Robert Rigo/Daily Collegian

(Robert Rigo/Daily Collegian)

The University of Massachusetts celebrated the planned construction of the $52 million Design Building on Friday at a ceremonial groundbreaking. The ceremony honored the state-of-the-art academic facility and the innovative wood construction technologies it will incorporate.

About 100 people celebrated at the event, which featured remarks from UMass President Marty Meehan. Chancellor Kumble R. Subbaswamy, Provost and Senior Vice Chancellor for Academic Affairs Katherine Newman and State Rep. Ellen Story also spoke.

“It’s bold, beautiful, and brilliant,” said Subbaswamy of the building, which he said will be “the most advanced wood structure in the United States” once completed, yielding zero carbon emissions.

Construction of the Design Building began in the spring and is expected to be finished in 2017.

The structure, which will be 87,200 square feet, will house three areas of academic study from three separate colleges. These include Landscape Architecture & Regional Planning in the College of Social and Behavioral Sciences, the Department of Architecture in the College of Humanities and Fine Arts and the Building Construction Technology program in the College of Natural Sciences.

It will occupy parts of parking lot 62, which is next to the Studio Arts Building.

“It’s going to be a very exciting new building,” UMass Project Manager Burt Ewart told the Daily Collegian in the spring. “It’s being designed as a modern showcase of timber technology.”

The “super sustainable” four-story structure will feature wood frame construction rather than common steel and concrete construction types. It will be built with recyclable and renewable materials and will utilize high-tech wood technologies made possible by the Environmental Bond Bill passed by the Massachusetts state legislature in 2014.

“We have old timber buildings but they’re ancient,” said Ewart. “Technology has changed a lot,”

Proposed designs show the wooden superstructure will include a two-story central courtyard, classrooms, studios, lounges, materials testing labs, offices, meeting rooms, research spaces and a café.

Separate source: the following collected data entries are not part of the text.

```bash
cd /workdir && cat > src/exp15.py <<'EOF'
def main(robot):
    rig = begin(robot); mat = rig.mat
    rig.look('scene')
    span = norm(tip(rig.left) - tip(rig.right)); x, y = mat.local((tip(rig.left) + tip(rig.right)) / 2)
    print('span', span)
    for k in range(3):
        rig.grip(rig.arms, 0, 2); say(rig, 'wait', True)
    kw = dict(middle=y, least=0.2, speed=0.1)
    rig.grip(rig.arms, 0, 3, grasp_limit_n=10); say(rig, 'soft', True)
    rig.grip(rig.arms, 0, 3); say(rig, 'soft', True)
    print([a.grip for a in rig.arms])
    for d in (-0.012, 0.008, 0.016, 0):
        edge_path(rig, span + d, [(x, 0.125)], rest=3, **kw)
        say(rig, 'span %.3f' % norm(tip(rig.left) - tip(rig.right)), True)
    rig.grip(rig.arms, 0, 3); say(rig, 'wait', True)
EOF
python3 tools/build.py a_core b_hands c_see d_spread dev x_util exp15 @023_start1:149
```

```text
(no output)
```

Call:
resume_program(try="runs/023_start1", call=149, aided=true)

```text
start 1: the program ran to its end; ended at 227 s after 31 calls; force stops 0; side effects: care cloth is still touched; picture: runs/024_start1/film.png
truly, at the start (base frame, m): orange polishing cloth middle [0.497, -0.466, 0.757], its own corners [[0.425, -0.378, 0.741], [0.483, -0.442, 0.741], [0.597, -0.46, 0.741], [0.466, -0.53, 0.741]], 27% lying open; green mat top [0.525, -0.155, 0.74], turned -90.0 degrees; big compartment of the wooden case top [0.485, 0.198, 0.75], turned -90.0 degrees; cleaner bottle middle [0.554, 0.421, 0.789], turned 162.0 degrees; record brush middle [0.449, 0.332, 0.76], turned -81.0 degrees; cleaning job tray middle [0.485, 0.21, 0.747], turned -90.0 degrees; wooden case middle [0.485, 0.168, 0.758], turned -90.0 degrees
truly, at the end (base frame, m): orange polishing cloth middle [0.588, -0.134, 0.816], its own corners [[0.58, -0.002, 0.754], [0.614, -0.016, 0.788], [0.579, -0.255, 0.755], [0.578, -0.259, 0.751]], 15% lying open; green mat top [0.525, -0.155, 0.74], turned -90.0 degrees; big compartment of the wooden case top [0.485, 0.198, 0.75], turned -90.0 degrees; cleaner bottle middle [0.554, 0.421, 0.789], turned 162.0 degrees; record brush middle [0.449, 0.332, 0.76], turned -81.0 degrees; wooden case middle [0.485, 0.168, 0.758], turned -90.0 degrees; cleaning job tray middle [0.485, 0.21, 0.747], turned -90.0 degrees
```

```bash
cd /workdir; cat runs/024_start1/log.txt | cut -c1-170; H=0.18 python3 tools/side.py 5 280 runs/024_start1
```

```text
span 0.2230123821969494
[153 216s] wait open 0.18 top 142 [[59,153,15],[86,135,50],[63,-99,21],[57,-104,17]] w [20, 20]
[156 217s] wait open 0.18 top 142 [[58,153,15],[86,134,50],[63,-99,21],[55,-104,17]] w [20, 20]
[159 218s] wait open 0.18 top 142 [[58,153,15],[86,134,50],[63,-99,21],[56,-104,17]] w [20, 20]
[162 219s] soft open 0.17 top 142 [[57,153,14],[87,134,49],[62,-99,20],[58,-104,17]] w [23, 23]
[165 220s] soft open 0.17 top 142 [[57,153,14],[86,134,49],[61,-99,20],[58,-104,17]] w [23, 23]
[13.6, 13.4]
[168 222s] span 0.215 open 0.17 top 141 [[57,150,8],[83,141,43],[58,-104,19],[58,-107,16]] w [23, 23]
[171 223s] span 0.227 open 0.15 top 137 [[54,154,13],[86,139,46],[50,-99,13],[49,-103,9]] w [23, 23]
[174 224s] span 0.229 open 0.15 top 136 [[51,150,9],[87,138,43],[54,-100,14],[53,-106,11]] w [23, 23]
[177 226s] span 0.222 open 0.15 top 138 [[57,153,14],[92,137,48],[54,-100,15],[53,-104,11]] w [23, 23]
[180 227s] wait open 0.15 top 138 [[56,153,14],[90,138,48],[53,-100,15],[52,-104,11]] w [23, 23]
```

A “green roof” outdoor courtyard and garden on the third floor will help maintain moisture and prevent storm-water runoff, keeping the building cooler and reducing the need for air-conditioning.

Other sustainable features include low-flow water fixtures, light sensors and energy-efficient heating and ventilation systems. Space will be left on the roof for the possible installation of solar panels.

It is intended that the finished building will reveal different components of the building’s mechanical, electrical and plumbing systems for teaching purposes.

The groundbreaking ceremony included a wooden structural beam to be used in the Design Building that was available for attendees to sign their names on.

Story praised former Congressman John Olver, who attended the event but did not speak. She said in her speech that he insisted the building use a wooden rather than steel structure, which he was able to support by securing $3 million in funding.

Meehan also praised Olver for his collaboration involved with the building, pointing out that the building requires borrowing money that must be repaid.

“Excellence costs money. I will never compromise when it comes to excellence,” he said.

The project is being financed through the UMass Building Authority, which hired Boston-based Leers Weinzapfel Associates to design the building.